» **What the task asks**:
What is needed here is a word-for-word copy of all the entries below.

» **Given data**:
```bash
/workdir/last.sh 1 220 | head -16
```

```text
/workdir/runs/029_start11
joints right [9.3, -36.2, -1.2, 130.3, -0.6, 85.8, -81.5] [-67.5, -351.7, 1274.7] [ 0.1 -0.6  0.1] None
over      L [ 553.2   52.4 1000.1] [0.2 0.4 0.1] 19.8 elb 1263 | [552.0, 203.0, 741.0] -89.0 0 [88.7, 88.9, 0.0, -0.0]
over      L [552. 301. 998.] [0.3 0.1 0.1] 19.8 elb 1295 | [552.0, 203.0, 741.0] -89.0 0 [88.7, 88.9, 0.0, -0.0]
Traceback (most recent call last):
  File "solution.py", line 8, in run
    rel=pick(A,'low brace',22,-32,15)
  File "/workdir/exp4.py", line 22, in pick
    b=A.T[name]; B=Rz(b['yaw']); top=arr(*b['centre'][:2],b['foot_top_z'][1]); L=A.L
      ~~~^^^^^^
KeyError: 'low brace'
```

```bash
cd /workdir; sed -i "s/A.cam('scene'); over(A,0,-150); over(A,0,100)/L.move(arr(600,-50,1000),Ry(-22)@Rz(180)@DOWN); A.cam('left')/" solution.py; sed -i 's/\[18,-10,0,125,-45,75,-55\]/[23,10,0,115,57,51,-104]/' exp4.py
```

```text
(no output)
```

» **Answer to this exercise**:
```bash
/workdir/last.sh 1 220 | head -16
```

```text
/workdir/runs/029_start11
joints right [9.3, -36.2, -1.2, 130.3, -0.6, 85.8, -81.5] [-67.5, -351.7, 1274.7] [ 0.1 -0.6  0.1] None
over      L [ 553.2   52.4 1000.1] [0.2 0.4 0.1] 19.8 elb 1263 | [552.0, 203.0, 741.0] -89.0 0 [88.7, 88.9, 0.0, -0.0]
over      L [552. 301. 998.] [0.3 0.1 0.1] 19.8 elb 1295 | [552.0, 203.0, 741.0] -89.0 0 [88.7, 88.9, 0.0, -0.0]
Traceback (most recent call last):
  File "solution.py", line 8, in run
    rel=pick(A,'low brace',22,-32,15)
  File "/workdir/exp4.py", line 22, in pick
    b=A.T[name]; B=Rz(b['yaw']); top=arr(*b['centre'][:2],b['foot_top_z'][1]); L=A.L
      ~~~^^^^^^
KeyError: 'low brace'
```

```bash
cd /workdir; sed -i "s/A.cam('scene'); over(A,0,-150); over(A,0,100)/L.move(arr(600,-50,1000),Ry(-22)@Rz(180)@DOWN); A.cam('left')/" solution.py; sed -i 's/\[18,-10,0,125,-45,75,-55\]/[23,10,0,115,57,51,-104]/' exp4.py
```

```text
(no output)
```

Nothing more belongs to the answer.